Doing business is a risk. If anything unfortunate happens to an asset, whether a piece of equipment or an entire manufacturing facility, this will result in massive expenses and negatively affect production. Because of such risks, companies often take out insurance plans to protect themselves.
However, some companies may have particular insurance needs for their day-to-day operations. Hence, commercial insurance companies soon began struggling to create insurance plans that would suit each need of the company. This led businesses to set up insurance companies as subsidiaries. Thus, in 1953, the first captive insurance company was born.
Captive insurance companies took their name from the captive mines of the Youngstown Sheet & Tube Company, the first business to set up an active captive insurance company. Over time, establishing a captive insurance company became more popular among businesses who saw the double-benefit of obtaining insurance while getting to retain the money that would otherwise be spent on premiums. The financial benefits it brought eventually led the government to recognize the importance of the captive insurance industry.

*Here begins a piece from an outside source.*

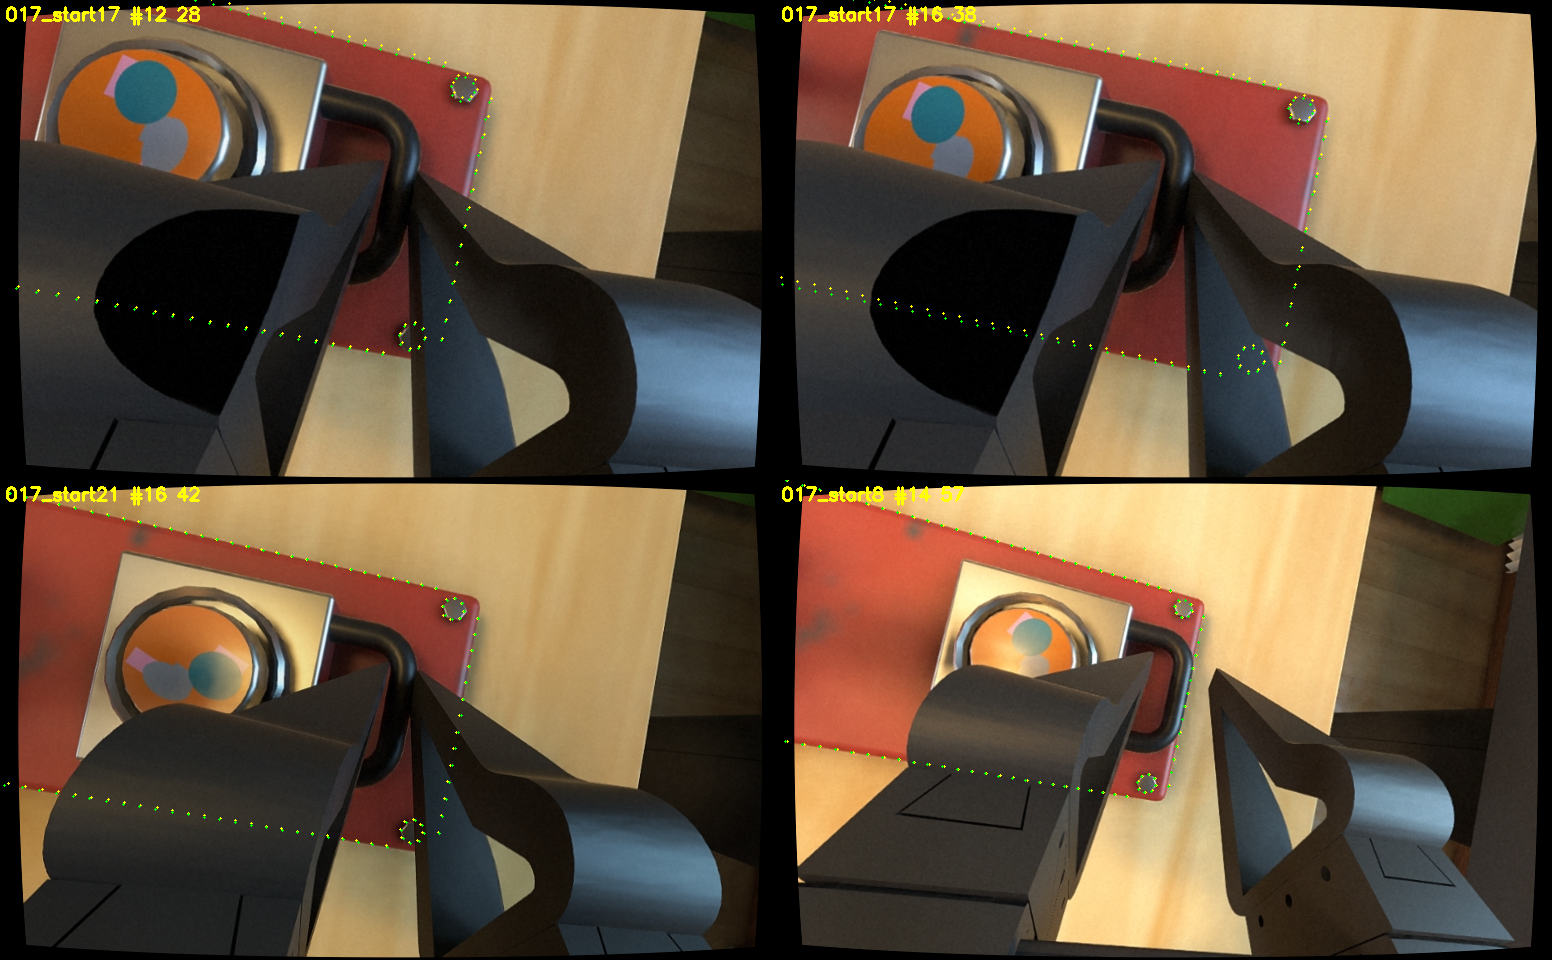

In 1986, the United States Congress enacted section 831(b) of the Internal Revenue Code. This provision allowed premiums that did not exceed USD 1.2 million, paid to a captive insurance company, to qualify as a deductible for the mother company. Any underwriting profit that the captive would make (premiums received minus any claims paid and expenses incurred) would also be taxed at 0%.
The logic behind this provision was that it would be of great assistance to small- and medium-sized businesses, which could be burdened by the premiums offered by commercial insurance companies. It would also be argued to be able to generate many new jobs and improve the economy.
With all the benefits that a captive insurance company brings, it is no surprise that they began to be used as illegal tax shelters. In 2015, the Internal Revenue Service (IRS) added the 831(b) to its “Dirty Dozen” list of tax scams. The IRS found that many listed captives were found to not be in compliance with federal guidelines that define an insurance company for tax purposes.
One of the qualifications not met by most captives is the risk distribution present in its pools. Captives are required to have sufficient diversification and distribution of risk among pool participants to qualify as an insurance company for the favorable tax treatments under 831(b). What many captives did, however, was to have their risk pool insure only the riskiest cases where the likelihood of claims was very low. This was what eventually led to the reform of the way captive insurance companies are regulated.
In 2017, Congress enacted the Protecting Americans from Tax Hikes (PATH) Act that strengthened regulations and oversight of captive insurance companies. Though the premium threshold for a captive to avail of the tax benefits was increased to USD 2.2 million, the PATH Act also put on paper specific language that prevented 831(b) from being used as an illegal tax haven. In particular, captives are obligated to comply with all state and federal regulations relating to risk distribution and shifting, insurance pricing, and claims adjudication.
Today, with increased audits and scrutiny surrounding captive insurance companies, it is all the more important to comply strictly with IRS regulations in order to avoid being handed significant tax penalties. Hence, if you are thinking about setting up a captive for your business, it is best to consult an expert to make sure you are in compliance with regulations that will allow you to receive the benefits of 831(b).